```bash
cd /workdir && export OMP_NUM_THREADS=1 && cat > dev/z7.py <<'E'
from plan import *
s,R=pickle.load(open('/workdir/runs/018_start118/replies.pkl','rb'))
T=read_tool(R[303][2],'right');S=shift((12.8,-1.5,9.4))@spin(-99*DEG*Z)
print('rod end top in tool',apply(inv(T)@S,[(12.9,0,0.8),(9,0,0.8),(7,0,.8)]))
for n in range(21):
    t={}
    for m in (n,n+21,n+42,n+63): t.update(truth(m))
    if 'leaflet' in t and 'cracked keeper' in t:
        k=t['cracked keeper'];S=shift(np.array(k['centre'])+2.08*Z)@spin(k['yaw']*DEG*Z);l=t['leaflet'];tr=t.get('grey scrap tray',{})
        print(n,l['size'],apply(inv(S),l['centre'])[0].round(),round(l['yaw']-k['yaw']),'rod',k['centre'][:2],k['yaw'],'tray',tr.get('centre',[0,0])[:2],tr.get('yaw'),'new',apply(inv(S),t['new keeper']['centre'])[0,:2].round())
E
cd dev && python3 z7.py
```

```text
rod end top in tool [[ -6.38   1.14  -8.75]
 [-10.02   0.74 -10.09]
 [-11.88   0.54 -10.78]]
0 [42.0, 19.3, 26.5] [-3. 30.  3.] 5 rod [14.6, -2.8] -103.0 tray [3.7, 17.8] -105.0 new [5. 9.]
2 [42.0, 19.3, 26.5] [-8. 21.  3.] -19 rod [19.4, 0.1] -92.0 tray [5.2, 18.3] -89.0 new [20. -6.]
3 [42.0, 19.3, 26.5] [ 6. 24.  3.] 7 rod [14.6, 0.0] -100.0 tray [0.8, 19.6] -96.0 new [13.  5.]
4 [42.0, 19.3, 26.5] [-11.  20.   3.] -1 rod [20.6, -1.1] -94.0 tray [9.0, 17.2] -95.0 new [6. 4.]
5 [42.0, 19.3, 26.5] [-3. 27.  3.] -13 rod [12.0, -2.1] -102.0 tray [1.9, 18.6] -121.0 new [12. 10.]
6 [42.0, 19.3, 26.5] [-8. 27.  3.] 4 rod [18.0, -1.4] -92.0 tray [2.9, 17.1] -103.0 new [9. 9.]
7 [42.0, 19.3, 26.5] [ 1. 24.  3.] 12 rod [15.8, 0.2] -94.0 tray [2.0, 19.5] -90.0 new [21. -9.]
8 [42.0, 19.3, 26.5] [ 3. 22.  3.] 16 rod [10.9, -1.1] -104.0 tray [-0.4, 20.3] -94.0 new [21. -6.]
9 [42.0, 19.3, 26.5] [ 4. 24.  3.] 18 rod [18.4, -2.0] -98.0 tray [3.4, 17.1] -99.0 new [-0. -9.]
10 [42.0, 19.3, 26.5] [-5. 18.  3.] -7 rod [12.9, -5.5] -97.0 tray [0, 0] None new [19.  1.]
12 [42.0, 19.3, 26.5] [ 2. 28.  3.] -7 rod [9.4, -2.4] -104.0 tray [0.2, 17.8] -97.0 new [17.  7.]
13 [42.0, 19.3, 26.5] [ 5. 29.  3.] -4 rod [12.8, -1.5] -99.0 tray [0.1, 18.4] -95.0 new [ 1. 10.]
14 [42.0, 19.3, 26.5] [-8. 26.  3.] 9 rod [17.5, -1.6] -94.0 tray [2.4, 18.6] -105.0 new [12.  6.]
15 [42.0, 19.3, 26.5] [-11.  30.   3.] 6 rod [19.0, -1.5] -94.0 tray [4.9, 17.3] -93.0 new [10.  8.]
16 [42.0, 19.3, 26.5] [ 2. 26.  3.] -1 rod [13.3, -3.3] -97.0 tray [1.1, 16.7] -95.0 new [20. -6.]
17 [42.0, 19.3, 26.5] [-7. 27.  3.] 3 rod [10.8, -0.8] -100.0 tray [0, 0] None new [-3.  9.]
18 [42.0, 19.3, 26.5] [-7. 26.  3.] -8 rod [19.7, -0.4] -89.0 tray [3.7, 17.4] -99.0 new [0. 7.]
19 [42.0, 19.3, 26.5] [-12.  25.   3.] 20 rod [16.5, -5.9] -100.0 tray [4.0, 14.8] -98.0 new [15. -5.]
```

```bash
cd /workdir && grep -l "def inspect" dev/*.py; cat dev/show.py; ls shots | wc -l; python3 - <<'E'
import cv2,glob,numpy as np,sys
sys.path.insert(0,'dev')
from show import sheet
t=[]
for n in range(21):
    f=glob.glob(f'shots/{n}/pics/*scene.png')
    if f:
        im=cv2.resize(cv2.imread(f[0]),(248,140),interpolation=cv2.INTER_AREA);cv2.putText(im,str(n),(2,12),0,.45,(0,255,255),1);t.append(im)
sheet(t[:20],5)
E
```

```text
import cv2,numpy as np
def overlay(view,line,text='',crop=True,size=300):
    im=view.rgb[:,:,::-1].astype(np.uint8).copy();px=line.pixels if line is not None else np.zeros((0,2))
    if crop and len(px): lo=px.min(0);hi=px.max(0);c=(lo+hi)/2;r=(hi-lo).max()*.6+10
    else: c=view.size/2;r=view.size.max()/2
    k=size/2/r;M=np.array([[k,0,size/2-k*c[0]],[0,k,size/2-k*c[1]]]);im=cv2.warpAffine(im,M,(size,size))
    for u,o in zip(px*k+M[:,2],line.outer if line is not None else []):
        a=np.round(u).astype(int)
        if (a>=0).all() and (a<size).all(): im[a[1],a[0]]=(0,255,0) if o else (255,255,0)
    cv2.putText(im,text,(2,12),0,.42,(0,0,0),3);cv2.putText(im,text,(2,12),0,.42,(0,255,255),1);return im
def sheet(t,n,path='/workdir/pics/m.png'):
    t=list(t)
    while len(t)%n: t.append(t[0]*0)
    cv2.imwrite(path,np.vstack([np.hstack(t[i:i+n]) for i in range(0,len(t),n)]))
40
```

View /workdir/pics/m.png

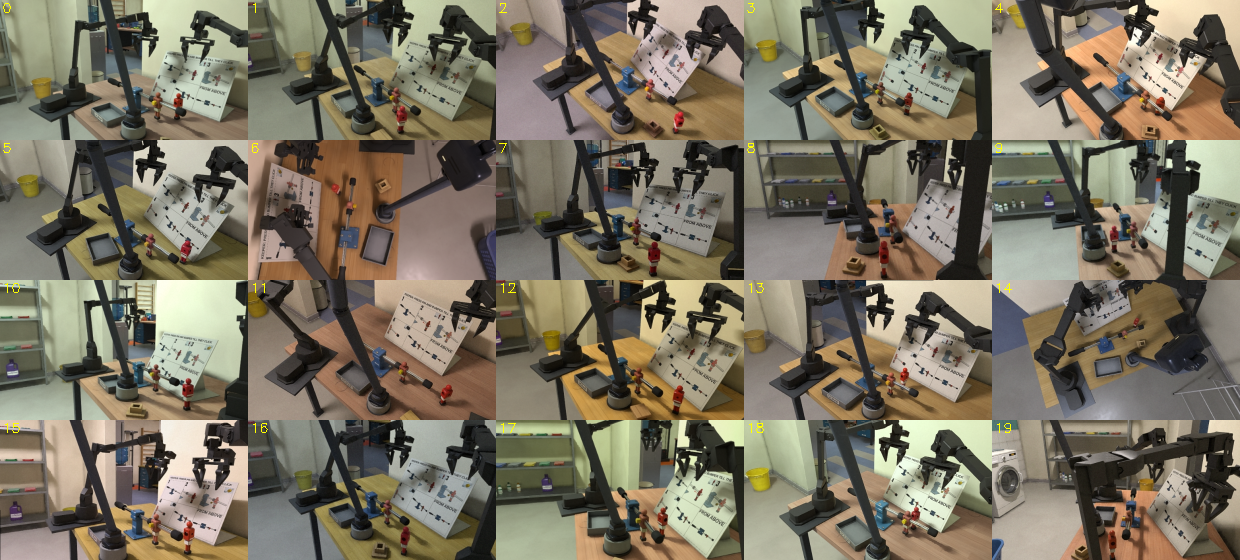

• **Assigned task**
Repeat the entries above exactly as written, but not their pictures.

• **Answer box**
```bash
cd /workdir && export OMP_NUM_THREADS=1 && cat > dev/z7.py <<'E'
from plan import *
s,R=pickle.load(open('/workdir/runs/018_start118/replies.pkl','rb'))
T=read_tool(R[303][2],'right');S=shift((12.8,-1.5,9.4))@spin(-99*DEG*Z)
print('rod end top in tool',apply(inv(T)@S,[(12.9,0,0.8),(9,0,0.8),(7,0,.8)]))
for n in range(21):
    t={}
    for m in (n,n+21,n+42,n+63): t.update(truth(m))
    if 'leaflet' in t and 'cracked keeper' in t:
        k=t['cracked keeper'];S=shift(np.array(k['centre'])+2.08*Z)@spin(k['yaw']*DEG*Z);l=t['leaflet'];tr=t.get('grey scrap tray',{})
        print(n,l['size'],apply(inv(S),l['centre'])[0].round(),round(l['yaw']-k['yaw']),'rod',k['centre'][:2],k['yaw'],'tray',tr.get('centre',[0,0])[:2],tr.get('yaw'),'new',apply(inv(S),t['new keeper']['centre'])[0,:2].round())
E
cd dev && python3 z7.py
```

```text
rod end top in tool [[ -6.38   1.14  -8.75]
 [-10.02   0.74 -10.09]
 [-11.88   0.54 -10.78]]
0 [42.0, 19.3, 26.5] [-3. 30.  3.] 5 rod [14.6, -2.8] -103.0 tray [3.7, 17.8] -105.0 new [5. 9.]
2 [42.0, 19.3, 26.5] [-8. 21.  3.] -19 rod [19.4, 0.1] -92.0 tray [5.2, 18.3] -89.0 new [20. -6.]
3 [42.0, 19.3, 26.5] [ 6. 24.  3.] 7 rod [14.6, 0.0] -100.0 tray [0.8, 19.6] -96.0 new [13.  5.]
4 [42.0, 19.3, 26.5] [-11.  20.   3.] -1 rod [20.6, -1.1] -94.0 tray [9.0, 17.2] -95.0 new [6. 4.]
5 [42.0, 19.3, 26.5] [-3. 27.  3.] -13 rod [12.0, -2.1] -102.0 tray [1.9, 18.6] -121.0 new [12. 10.]
6 [42.0, 19.3, 26.5] [-8. 27.  3.] 4 rod [18.0, -1.4] -92.0 tray [2.9, 17.1] -103.0 new [9. 9.]
7 [42.0, 19.3, 26.5] [ 1. 24.  3.] 12 rod [15.8, 0.2] -94.0 tray [2.0, 19.5] -90.0 new [21. -9.]
8 [42.0, 19.3, 26.5] [ 3. 22.  3.] 16 rod [10.9, -1.1] -104.0 tray [-0.4, 20.3] -94.0 new [21. -6.]
9 [42.0, 19.3, 26.5] [ 4. 24.  3.] 18 rod [18.4, -2.0] -98.0 tray [3.4, 17.1] -99.0 new [-0. -9.]
10 [42.0, 19.3, 26.5] [-5. 18.  3.] -7 rod [12.9, -5.5] -97.0 tray [0, 0] None new [19.  1.]
12 [42.0, 19.3, 26.5] [ 2. 28.  3.] -7 rod [9.4, -2.4] -104.0 tray [0.2, 17.8] -97.0 new [17.  7.]
13 [42.0, 19.3, 26.5] [ 5. 29.  3.] -4 rod [12.8, -1.5] -99.0 tray [0.1, 18.4] -95.0 new [ 1. 10.]
14 [42.0, 19.3, 26.5] [-8. 26.  3.] 9 rod [17.5, -1.6] -94.0 tray [2.4, 18.6] -105.0 new [12.  6.]
15 [42.0, 19.3, 26.5] [-11.  30.   3.] 6 rod [19.0, -1.5] -94.0 tray [4.9, 17.3] -93.0 new [10.  8.]
16 [42.0, 19.3, 26.5] [ 2. 26.  3.] -1 rod [13.3, -3.3] -97.0 tray [1.1, 16.7] -95.0 new [20. -6.]
17 [42.0, 19.3, 26.5] [-7. 27.  3.] 3 rod [10.8, -0.8] -100.0 tray [0, 0] None new [-3.  9.]
18 [42.0, 19.3, 26.5] [-7. 26.  3.] -8 rod [19.7, -0.4] -89.0 tray [3.7, 17.4] -99.0 new [0. 7.]
19 [42.0, 19.3, 26.5] [-12.  25.   3.] 20 rod [16.5, -5.9] -100.0 tray [4.0, 14.8] -98.0 new [15. -5.]
```

```bash
cd /workdir && grep -l "def inspect" dev/*.py; cat dev/show.py; ls shots | wc -l; python3 - <<'E'
import cv2,glob,numpy as np,sys
sys.path.insert(0,'dev')
from show import sheet
t=[]
for n in range(21):
    f=glob.glob(f'shots/{n}/pics/*scene.png')
    if f:
        im=cv2.resize(cv2.imread(f[0]),(248,140),interpolation=cv2.INTER_AREA);cv2.putText(im,str(n),(2,12),0,.45,(0,255,255),1);t.append(im)
sheet(t[:20],5)
E
```

```text
import cv2,numpy as np
def overlay(view,line,text='',crop=True,size=300):
    im=view.rgb[:,:,::-1].astype(np.uint8).copy();px=line.pixels if line is not None else np.zeros((0,2))
    if crop and len(px): lo=px.min(0);hi=px.max(0);c=(lo+hi)/2;r=(hi-lo).max()*.6+10
    else: c=view.size/2;r=view.size.max()/2
    k=size/2/r;M=np.array([[k,0,size/2-k*c[0]],[0,k,size/2-k*c[1]]]);im=cv2.warpAffine(im,M,(size,size))
    for u,o in zip(px*k+M[:,2],line.outer if line is not None else []):
        a=np.round(u).astype(int)
        if (a>=0).all() and (a<size).all(): im[a[1],a[0]]=(0,255,0) if o else (255,255,0)
    cv2.putText(im,text,(2,12),0,.42,(0,0,0),3);cv2.putText(im,text,(2,12),0,.42,(0,255,255),1);return im
def sheet(t,n,path='/workdir/pics/m.png'):
    t=list(t)
    while len(t)%n: t.append(t[0]*0)
    cv2.imwrite(path,np.vstack([np.hstack(t[i:i+n]) for i in range(0,len(t),n)]))
40
```

View /workdir/pics/m.png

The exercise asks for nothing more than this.